Robert Lopez’s dream to become a travel agent first took flight when he was just twelve. While walking to school in Los Angeles, Robert’s path took him around a corner and past the travel agency, Ships N’ Trips. Enthralled with the possibility of traveling to all the places advertised in the agency’s window, Robert eventually met an agent who showed him how to use a computer and told him all about life as a travel agent. Although he also considered a career as a chef, it seemed Robert’s destiny was already laid out for him when he decided to attend travel school and eventually accepted a job in reservations at United Airlines. Even as Robert began what would become a lengthy and successful career in the travel industry, he dreamed of opening his own business.

Robert says it was his father who ultimately inspired him to work for himself, rather than for someone else. The right opportunity finally presented itself twenty years after Robert started his first job at United Airlines. Although Robert was hesitant at first, he decided to take the plunge in memory of his father who always encouraged him to persevere through his challenges.
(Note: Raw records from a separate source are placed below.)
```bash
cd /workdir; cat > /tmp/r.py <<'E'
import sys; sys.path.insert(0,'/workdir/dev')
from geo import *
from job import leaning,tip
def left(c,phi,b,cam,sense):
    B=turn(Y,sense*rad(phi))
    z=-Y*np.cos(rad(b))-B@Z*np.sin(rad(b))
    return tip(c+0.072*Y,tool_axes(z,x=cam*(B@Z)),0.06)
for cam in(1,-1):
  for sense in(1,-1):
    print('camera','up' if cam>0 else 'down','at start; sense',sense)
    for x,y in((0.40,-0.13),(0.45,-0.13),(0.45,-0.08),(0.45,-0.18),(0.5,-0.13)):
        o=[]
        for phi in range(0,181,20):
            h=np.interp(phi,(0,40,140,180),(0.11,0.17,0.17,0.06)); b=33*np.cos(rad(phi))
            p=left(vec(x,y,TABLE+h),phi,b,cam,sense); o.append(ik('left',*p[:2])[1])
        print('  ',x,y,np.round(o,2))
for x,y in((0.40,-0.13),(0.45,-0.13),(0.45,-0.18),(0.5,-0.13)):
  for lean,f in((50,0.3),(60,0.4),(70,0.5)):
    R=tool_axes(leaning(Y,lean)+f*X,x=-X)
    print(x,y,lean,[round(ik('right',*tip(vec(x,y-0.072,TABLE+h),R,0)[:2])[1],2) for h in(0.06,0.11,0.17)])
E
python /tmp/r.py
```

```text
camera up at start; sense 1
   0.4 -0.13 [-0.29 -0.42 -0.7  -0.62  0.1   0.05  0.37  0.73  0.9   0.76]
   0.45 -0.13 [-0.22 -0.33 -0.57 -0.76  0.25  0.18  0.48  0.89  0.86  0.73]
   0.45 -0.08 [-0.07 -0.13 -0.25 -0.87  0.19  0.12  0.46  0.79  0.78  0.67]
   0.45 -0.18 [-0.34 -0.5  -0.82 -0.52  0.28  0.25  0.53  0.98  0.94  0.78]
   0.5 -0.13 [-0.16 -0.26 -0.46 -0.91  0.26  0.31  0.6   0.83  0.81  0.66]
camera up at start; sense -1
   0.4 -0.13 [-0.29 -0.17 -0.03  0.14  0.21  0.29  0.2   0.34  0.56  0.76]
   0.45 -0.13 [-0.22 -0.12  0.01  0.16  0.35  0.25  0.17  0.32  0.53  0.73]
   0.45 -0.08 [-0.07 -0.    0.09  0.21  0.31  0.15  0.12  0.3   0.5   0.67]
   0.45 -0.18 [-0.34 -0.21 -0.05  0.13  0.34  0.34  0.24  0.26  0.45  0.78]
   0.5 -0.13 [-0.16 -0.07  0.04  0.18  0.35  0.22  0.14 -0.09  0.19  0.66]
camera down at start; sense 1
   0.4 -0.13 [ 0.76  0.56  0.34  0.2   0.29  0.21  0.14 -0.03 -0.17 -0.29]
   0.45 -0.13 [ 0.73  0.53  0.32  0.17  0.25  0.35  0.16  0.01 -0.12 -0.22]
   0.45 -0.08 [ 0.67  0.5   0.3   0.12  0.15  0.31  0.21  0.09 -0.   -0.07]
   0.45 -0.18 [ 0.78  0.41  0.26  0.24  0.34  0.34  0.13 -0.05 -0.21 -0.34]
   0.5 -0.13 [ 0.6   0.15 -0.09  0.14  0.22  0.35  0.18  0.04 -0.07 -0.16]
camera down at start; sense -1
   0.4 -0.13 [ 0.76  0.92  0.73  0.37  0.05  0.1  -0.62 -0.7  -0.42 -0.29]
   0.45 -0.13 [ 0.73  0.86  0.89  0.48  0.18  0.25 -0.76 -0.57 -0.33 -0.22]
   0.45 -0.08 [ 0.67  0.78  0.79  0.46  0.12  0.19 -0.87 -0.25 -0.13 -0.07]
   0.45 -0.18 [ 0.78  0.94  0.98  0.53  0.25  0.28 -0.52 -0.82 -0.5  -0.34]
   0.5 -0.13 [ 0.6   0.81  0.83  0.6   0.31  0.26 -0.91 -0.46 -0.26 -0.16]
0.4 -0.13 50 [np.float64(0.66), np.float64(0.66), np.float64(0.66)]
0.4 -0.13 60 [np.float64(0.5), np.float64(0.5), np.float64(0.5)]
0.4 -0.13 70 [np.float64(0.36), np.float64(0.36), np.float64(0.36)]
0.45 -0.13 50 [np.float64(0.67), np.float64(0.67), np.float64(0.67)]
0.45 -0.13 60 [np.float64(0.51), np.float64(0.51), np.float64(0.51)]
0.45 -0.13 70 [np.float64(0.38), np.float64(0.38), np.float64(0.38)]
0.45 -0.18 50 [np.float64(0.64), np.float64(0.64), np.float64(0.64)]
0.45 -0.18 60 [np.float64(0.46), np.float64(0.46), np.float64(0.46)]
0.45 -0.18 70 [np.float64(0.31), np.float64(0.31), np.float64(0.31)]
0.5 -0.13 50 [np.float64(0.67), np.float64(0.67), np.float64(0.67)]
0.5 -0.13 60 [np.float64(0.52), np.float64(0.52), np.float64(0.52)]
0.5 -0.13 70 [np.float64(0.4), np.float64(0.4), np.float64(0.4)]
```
Today, Robert proudly owns Freedom Travel agency—a place where he connects travelers with unforgettable experiences. A typical day begins at around 6:00 a.m. when Robert checks the weather forecast and news around the country to see if there are any delays ahead for his clients. Then he responds to emails, answers questions through his social media accounts, plans vacations and business trips, and handles all the other aspects of running a busy office such as balancing books, creating email blasts, and networking with potential clients. Before calling it a day, he once again checks news and weather. Robert, who has traveled to nearly twenty-five countries that include Amsterdam, Jamaica, El Salvador, The Netherlands, Belgium, Germany, and Hong Kong, relies on his own experiences to counsel his clients on the best places to visit and stay.

When Robert took the leap of faith to start his own business, he received one piece of advice he never forgot: to always be himself. It’s a goal he pledges to achieve daily. Since becoming an entrepreneur, Robert has worked hard to build his clientele, gained insight into all he is capable of accomplishing, brought balance into his life, and discovered his own sense of spirituality.

Robert advises anyone wanting to pursue their passion in life to make it a reality. “If it’s something you love to do and makes you happy inside—like it almost completes you—then don’t ever let the fire burn out. It may not happen early in life, but be sure to keep stoking the fire and seeking fulfillment.” Robert adds that owning a successful business is not just for him, but created and built upon every day in celebration of his father who taught him that all things are possible through hard work and a belief in himself.

All these years after he first walked past a travel agency in Los Angeles as a curious twelve-year-old boy, Robert is living proof that finding our passion in life is not as hard as we think. Sometimes it is just right around the corner. We just have to be intuitive enough to recognize it.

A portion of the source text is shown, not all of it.